Investors may soon find themselves caught in a prisoners' dilemma

The high-yield debt market has been experiencing a dramatic sell-off over the last few days after the closure of the Third Avenue Focused Credit Fund.

Investors yanked $2.8 billion from junk-bond mutual funds last week alone, according to UBS. The selling pressure has moved from the riskiest bonds to higher-rated high-yield bonds.

A fund that tracks the debt of riskier corporate borrowers — the iShares iBoxx $ High Yield Corporate Bond ETF — has fallen to its lowest level since early 2009.

The sell-off is in part a reaction to the Third Avenue closure and its decision to suspend redemptions. That means that investors who were expecting to be able to take their money out of the fund quickly and easily now have their cash locked up while the fund tries to manage an orderly wind-down.

Can’t get out

Of course, that then freaks out other investors worried that the same thing might happen to them. Bill Gross tweeted out last week: “HY Fund closes exit doors. Who will get in if you can’t get out? Risk off.”
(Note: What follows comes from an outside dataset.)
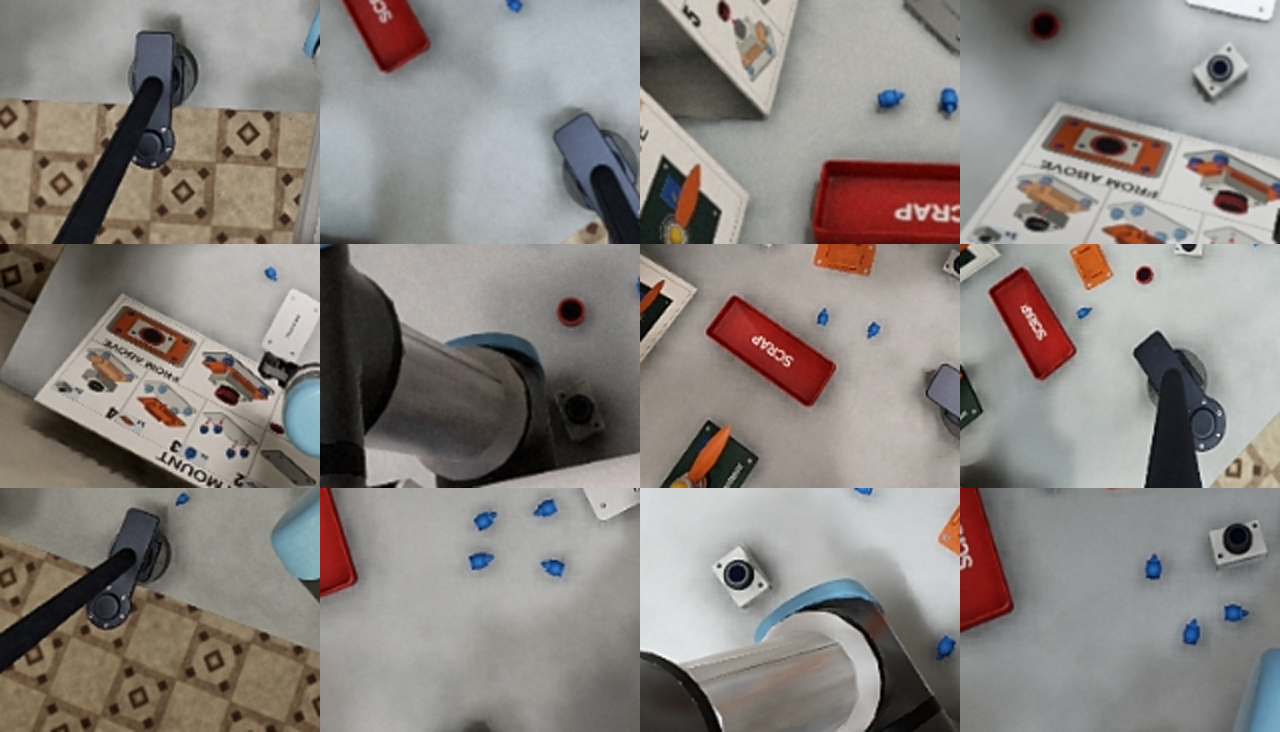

In a note released Tuesday morning, UBS analysts Matthew Mish and Stephen Caprio examined what could happen to investors as funds halt investor redemptions in order to stay liquid.

Bill GrossJanusBill Gross has warned of the risks of the high-yield market

“Previously regulators have proposed (pre-emptive) redemption restrictions to reduce the risk of a redemption run, but imposing gates (retroactively) raises the question of whether such action will contain or exacerbate the risk,” the analysts wrote.

There are two risks at play here. One is a classic prisoners’ dilemma. The worry is that once one investor starts taking out money, other investors will see them and take their money out too.

“Investor redemptions create a prisoners’ dilemma in which the potential for other investors to withdraw funds may lead to a self-fulfilling run on fund assets,” the note said.

The second issue has to do with the cold hard cash available to funds during a period of market stress.

“…failures of some funds may lead prime brokers, given information asymmetries, to re-appraise risk and tighten funding conditions for other like funds.”

Welcome to the feedback loop.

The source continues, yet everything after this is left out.